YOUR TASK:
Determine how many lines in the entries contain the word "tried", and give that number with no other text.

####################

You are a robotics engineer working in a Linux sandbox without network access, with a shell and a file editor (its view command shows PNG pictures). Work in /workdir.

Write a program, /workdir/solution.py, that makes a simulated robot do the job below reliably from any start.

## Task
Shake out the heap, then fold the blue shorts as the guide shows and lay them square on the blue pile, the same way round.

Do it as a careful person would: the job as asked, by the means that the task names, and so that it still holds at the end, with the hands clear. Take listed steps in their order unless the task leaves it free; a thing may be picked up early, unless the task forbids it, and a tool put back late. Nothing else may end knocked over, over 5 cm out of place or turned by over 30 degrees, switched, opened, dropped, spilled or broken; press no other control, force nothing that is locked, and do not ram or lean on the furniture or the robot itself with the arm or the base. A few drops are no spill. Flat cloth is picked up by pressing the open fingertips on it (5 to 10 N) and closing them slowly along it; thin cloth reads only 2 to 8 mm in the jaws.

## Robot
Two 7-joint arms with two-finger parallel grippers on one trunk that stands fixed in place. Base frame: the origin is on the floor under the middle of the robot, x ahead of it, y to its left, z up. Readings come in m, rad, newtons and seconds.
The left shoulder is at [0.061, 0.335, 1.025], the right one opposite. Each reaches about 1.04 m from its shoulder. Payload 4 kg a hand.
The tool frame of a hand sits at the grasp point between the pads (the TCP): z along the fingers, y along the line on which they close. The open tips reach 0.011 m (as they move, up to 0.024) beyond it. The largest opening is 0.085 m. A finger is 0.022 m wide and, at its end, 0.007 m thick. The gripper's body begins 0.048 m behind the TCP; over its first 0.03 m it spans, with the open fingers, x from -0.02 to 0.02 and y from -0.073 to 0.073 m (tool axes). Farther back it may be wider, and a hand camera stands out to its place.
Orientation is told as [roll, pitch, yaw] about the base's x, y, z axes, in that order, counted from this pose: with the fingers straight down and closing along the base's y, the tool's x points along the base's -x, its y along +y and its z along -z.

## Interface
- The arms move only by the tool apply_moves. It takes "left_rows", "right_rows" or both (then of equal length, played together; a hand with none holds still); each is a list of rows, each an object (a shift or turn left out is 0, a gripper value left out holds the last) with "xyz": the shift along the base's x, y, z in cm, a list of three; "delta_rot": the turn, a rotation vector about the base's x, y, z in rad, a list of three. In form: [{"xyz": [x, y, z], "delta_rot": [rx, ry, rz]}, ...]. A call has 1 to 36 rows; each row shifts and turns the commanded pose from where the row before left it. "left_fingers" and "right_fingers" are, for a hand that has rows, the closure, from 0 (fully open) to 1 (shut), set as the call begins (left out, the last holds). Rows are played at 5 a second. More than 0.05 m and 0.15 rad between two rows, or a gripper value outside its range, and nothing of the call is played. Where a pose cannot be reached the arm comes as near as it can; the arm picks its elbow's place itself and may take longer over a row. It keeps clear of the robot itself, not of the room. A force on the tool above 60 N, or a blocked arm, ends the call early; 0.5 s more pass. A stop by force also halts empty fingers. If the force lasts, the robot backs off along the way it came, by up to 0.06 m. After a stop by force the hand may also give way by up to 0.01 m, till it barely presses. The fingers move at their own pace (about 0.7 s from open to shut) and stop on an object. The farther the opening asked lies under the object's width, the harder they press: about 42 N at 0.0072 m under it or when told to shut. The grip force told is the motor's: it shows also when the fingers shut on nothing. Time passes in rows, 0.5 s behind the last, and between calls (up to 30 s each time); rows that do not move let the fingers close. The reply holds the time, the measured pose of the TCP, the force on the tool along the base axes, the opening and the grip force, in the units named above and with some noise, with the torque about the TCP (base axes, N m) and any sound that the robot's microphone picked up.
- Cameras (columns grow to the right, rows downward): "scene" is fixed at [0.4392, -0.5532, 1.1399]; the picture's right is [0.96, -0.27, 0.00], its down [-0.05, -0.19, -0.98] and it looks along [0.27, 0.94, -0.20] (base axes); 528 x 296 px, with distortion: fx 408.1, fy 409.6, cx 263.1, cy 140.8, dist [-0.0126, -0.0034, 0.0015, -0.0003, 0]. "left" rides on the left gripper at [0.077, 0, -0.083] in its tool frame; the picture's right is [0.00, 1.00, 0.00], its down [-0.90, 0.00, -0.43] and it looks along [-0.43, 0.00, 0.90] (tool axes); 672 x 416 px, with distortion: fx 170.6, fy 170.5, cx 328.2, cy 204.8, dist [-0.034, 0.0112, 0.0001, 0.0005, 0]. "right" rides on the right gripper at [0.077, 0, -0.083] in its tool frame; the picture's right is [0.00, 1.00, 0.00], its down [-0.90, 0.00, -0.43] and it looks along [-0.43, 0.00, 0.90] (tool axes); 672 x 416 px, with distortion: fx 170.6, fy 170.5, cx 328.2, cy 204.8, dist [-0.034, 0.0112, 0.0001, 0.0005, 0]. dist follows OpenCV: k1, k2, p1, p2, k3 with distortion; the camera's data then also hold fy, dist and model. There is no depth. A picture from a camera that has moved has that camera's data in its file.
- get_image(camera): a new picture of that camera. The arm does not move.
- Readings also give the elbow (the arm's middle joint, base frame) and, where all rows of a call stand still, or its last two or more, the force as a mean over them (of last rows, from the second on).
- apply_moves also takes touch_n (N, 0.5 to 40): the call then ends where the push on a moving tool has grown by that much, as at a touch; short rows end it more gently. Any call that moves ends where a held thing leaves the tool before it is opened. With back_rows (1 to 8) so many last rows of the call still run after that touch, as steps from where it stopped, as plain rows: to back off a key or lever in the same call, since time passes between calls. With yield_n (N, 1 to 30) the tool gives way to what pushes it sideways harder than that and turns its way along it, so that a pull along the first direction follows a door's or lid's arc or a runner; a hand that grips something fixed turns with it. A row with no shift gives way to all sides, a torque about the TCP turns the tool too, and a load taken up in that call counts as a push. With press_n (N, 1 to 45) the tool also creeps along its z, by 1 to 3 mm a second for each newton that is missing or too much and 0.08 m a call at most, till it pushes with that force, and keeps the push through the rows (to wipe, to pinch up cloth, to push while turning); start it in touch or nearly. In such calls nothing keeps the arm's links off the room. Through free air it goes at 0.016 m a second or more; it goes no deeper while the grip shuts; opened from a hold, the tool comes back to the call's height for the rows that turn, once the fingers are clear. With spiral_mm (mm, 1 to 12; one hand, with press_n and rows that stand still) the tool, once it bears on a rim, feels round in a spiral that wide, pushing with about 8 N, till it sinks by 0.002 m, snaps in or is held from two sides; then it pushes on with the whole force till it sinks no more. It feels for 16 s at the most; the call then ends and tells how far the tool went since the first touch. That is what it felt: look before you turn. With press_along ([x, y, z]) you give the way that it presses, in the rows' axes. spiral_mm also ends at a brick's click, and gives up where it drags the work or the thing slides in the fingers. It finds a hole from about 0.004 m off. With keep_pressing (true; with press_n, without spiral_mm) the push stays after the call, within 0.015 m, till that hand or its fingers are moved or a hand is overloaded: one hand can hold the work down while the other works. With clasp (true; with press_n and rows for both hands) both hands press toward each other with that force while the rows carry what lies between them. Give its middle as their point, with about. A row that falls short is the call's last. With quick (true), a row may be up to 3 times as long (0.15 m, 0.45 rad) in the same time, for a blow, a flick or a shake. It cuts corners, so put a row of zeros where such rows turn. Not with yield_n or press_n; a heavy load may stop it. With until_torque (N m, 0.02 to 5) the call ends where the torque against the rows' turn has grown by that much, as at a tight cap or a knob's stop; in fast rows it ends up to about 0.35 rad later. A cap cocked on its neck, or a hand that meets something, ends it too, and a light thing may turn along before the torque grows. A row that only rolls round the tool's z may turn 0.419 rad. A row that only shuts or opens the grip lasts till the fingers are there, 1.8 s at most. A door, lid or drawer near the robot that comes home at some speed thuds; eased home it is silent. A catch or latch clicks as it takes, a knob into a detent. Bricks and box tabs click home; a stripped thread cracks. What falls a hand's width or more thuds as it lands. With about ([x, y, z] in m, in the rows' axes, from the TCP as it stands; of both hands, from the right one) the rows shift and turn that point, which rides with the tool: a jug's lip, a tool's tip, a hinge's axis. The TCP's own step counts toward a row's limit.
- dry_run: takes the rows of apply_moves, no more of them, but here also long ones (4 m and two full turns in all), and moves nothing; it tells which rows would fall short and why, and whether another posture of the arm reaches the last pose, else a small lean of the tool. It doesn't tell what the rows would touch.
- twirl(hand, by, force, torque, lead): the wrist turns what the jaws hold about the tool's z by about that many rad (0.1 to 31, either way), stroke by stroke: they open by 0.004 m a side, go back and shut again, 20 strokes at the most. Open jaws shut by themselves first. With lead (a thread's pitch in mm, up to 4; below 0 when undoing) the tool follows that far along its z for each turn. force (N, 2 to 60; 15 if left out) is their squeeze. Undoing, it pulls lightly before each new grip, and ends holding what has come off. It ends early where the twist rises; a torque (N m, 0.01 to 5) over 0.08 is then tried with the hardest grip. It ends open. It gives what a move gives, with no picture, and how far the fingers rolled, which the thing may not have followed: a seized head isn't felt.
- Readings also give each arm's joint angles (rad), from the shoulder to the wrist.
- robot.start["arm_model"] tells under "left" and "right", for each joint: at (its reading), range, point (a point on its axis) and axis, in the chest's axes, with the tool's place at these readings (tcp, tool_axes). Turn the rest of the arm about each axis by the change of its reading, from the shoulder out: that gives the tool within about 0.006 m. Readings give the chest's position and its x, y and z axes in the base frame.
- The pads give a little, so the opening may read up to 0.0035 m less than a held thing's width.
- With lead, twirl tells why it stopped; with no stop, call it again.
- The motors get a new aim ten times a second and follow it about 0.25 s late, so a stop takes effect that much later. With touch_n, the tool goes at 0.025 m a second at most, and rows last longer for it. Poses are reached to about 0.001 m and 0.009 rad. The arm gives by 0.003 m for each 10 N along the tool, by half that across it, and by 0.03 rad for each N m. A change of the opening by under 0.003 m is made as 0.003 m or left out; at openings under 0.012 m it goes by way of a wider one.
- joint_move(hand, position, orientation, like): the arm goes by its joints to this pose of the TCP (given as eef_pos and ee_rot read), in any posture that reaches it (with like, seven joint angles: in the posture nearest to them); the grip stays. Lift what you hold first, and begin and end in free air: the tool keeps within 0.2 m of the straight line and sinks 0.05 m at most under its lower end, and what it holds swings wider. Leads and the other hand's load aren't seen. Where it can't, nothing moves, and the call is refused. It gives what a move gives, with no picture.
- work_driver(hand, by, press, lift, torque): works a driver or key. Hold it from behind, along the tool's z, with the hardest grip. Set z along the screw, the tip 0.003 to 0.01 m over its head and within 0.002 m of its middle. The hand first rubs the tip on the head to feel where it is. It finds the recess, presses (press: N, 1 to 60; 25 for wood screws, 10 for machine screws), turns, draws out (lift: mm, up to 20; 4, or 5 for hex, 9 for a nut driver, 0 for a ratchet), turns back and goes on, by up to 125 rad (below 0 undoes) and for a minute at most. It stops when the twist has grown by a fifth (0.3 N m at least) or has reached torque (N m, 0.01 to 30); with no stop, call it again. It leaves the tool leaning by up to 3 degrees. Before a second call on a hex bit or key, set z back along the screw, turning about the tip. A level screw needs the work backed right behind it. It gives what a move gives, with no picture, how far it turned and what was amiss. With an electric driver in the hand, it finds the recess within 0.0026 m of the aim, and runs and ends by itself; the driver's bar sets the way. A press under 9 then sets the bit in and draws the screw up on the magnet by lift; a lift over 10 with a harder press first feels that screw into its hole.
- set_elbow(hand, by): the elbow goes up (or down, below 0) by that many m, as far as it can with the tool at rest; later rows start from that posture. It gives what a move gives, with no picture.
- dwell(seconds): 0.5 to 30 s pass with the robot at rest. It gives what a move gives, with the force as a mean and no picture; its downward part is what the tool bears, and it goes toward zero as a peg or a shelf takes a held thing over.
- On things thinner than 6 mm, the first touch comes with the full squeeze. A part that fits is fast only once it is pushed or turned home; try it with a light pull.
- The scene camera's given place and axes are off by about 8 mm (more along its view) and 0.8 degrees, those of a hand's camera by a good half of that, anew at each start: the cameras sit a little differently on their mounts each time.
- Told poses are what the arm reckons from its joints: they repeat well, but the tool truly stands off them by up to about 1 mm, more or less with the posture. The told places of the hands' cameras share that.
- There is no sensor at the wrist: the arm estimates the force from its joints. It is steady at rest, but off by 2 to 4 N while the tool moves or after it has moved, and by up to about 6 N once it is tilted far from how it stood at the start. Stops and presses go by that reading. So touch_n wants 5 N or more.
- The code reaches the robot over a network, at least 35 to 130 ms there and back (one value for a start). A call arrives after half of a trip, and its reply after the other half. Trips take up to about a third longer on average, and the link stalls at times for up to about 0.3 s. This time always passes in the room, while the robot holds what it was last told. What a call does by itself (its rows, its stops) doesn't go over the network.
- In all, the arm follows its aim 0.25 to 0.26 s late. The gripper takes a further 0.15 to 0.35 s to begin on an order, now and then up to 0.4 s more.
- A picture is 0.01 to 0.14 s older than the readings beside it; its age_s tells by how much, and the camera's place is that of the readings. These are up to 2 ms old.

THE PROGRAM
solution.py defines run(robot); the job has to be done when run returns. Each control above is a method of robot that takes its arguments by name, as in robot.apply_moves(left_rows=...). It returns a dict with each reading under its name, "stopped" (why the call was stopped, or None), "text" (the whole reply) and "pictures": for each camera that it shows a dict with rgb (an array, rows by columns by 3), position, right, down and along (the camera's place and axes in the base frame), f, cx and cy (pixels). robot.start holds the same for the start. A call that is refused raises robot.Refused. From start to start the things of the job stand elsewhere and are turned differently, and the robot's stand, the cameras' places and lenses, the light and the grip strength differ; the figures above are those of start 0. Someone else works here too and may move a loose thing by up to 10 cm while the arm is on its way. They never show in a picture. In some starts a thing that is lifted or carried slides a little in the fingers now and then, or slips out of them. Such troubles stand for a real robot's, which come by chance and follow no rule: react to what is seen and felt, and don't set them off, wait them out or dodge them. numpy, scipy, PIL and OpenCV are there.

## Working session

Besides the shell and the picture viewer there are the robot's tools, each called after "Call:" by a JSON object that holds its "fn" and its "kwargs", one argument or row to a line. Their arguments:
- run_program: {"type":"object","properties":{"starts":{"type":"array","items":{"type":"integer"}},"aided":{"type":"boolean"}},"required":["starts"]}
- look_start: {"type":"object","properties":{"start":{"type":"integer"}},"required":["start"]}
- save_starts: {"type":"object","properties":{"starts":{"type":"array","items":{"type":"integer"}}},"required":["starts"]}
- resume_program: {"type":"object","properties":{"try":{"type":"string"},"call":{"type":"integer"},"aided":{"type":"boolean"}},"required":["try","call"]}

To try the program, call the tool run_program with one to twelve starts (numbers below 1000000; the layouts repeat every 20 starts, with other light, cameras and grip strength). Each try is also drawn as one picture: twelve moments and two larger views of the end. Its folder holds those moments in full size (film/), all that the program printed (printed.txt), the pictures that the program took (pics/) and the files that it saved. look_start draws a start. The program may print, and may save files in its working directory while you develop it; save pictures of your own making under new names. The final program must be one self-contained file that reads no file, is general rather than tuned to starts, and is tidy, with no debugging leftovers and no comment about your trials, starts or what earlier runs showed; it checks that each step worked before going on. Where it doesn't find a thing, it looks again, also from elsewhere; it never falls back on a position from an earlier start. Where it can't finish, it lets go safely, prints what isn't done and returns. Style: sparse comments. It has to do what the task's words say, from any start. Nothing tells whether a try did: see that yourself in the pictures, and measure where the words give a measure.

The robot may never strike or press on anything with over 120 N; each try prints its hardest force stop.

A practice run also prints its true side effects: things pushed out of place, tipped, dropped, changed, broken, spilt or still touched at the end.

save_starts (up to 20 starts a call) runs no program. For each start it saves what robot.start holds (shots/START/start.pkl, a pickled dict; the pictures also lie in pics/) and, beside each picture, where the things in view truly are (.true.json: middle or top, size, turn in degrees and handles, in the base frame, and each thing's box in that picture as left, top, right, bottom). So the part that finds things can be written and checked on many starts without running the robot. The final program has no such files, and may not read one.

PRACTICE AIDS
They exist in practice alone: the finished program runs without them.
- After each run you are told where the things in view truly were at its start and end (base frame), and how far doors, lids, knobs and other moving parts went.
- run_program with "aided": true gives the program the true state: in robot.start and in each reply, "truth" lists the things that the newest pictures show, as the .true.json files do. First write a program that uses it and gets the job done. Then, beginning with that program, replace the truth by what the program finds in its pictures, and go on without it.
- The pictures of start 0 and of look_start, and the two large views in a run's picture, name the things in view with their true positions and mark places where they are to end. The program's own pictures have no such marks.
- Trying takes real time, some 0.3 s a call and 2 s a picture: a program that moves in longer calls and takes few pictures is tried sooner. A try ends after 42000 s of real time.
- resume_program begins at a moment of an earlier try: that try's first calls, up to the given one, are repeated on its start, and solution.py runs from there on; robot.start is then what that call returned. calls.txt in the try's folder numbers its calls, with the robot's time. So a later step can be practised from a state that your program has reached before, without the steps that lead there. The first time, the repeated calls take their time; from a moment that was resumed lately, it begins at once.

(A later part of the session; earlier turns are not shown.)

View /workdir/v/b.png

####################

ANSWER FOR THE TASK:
2